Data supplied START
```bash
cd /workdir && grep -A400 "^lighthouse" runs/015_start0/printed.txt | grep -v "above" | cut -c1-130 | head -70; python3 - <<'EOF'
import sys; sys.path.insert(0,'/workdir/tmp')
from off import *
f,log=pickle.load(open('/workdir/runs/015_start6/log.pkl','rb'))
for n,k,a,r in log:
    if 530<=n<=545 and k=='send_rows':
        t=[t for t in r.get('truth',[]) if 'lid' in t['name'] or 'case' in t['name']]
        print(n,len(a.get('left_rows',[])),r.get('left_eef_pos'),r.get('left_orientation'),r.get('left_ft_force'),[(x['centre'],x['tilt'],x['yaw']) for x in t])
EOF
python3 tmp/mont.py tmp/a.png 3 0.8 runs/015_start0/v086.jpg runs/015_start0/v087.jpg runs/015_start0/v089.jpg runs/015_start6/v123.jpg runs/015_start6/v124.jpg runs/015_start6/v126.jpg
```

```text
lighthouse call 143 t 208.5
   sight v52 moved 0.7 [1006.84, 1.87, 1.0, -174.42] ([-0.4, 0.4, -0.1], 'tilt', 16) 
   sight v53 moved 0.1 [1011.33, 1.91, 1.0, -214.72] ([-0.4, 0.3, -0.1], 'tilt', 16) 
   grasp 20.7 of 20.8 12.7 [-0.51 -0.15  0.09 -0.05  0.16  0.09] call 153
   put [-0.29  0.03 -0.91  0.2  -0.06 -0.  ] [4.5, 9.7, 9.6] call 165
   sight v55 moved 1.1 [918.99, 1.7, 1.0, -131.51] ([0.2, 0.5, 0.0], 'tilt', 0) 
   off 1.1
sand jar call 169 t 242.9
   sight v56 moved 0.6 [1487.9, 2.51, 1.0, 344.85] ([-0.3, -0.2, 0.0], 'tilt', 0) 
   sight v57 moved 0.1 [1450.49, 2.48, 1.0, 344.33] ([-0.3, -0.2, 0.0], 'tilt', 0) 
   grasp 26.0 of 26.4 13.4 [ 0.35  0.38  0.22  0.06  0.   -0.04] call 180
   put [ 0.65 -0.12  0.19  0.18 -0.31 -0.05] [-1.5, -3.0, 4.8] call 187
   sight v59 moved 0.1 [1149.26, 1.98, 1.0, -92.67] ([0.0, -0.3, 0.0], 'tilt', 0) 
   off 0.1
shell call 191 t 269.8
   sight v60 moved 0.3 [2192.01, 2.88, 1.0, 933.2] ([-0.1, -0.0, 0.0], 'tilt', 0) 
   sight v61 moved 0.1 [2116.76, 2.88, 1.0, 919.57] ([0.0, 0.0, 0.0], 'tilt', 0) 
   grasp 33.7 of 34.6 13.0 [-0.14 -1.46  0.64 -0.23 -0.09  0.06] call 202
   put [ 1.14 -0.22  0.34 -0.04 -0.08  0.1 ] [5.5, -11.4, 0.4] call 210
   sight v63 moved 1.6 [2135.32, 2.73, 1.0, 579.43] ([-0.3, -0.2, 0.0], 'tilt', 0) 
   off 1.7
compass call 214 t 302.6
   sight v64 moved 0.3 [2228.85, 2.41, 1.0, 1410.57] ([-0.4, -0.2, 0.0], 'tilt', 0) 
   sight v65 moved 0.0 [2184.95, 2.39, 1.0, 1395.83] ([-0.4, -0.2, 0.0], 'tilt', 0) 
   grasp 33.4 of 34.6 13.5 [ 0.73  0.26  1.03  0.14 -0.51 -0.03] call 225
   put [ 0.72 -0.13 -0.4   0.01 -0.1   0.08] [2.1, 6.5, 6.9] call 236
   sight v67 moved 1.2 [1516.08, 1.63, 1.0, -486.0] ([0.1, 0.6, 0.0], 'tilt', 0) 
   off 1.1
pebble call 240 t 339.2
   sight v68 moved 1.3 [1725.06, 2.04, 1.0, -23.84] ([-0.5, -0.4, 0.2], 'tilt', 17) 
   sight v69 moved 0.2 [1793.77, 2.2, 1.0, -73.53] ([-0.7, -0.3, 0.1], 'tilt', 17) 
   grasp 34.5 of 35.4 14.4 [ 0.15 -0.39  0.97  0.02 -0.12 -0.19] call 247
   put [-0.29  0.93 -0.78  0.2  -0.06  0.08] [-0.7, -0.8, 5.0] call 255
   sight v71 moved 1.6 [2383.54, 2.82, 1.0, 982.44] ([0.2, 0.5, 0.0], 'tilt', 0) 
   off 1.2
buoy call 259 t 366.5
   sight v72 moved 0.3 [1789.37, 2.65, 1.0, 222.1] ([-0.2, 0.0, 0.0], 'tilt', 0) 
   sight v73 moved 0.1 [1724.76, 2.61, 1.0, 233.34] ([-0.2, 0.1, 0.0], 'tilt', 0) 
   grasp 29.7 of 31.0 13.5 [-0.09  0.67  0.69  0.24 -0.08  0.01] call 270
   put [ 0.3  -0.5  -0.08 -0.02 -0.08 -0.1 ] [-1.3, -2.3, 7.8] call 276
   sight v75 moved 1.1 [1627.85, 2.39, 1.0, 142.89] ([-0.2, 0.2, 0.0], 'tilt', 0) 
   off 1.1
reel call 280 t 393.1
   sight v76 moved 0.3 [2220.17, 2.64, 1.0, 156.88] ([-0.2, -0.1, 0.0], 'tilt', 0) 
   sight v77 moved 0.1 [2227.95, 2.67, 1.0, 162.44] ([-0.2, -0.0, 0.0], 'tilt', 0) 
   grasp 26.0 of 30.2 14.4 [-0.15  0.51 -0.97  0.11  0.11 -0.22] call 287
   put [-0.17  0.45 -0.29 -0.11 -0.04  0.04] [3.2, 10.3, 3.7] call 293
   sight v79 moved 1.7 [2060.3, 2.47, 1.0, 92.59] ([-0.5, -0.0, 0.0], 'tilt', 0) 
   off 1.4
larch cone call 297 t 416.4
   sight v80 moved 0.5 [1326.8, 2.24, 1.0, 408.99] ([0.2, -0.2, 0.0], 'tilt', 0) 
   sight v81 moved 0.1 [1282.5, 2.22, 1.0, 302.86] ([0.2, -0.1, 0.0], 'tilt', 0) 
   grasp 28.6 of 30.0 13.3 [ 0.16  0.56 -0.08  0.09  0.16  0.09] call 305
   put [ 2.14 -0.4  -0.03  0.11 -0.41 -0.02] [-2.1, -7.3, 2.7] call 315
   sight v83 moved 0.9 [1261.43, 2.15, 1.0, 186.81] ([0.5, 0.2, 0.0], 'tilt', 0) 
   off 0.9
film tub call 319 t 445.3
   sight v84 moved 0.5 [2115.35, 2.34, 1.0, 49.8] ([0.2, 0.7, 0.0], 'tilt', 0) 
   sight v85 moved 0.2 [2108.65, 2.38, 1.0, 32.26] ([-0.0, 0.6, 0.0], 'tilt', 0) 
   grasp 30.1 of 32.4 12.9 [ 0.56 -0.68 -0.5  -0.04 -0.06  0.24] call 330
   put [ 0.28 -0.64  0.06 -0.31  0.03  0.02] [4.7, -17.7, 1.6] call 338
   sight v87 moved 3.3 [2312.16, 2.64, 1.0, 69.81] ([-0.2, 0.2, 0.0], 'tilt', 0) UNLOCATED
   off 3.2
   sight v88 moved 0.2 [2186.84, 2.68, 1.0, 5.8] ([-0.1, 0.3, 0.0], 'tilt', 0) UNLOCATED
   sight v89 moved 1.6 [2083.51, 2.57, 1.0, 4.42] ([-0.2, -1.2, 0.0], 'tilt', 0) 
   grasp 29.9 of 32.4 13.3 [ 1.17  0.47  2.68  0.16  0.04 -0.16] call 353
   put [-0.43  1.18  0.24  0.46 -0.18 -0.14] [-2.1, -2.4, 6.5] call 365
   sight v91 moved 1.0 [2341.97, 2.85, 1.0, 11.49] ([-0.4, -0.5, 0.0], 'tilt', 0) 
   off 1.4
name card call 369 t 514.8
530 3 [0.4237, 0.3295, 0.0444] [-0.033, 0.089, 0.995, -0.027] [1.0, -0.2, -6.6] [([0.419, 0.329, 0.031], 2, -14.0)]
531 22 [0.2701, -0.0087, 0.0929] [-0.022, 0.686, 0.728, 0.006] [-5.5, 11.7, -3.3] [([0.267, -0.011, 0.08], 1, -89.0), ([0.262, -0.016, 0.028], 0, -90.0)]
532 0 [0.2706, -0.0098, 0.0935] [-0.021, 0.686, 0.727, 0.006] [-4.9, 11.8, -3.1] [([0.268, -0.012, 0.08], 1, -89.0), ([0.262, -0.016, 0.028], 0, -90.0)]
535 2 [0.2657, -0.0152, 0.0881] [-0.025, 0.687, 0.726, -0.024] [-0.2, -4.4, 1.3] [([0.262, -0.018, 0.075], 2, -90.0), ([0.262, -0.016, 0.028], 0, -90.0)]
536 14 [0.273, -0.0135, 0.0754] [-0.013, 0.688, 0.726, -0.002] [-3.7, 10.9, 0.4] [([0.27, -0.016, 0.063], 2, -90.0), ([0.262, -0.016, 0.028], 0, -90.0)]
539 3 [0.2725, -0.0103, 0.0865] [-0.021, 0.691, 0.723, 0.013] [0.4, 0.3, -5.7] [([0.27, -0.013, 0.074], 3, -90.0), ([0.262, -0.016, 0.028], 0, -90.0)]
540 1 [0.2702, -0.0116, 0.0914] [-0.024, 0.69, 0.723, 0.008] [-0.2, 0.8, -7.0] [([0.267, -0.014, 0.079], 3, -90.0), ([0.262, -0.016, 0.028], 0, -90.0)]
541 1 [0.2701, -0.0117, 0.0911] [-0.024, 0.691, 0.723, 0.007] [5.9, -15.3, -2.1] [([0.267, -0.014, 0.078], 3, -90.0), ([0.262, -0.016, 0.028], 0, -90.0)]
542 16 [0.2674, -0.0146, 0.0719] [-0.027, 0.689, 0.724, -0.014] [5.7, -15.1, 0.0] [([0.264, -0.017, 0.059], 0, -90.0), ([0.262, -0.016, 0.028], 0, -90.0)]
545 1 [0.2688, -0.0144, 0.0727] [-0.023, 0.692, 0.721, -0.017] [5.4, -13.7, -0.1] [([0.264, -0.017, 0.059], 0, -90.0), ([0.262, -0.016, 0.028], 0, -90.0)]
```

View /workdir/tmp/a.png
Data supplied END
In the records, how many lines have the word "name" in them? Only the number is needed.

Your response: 2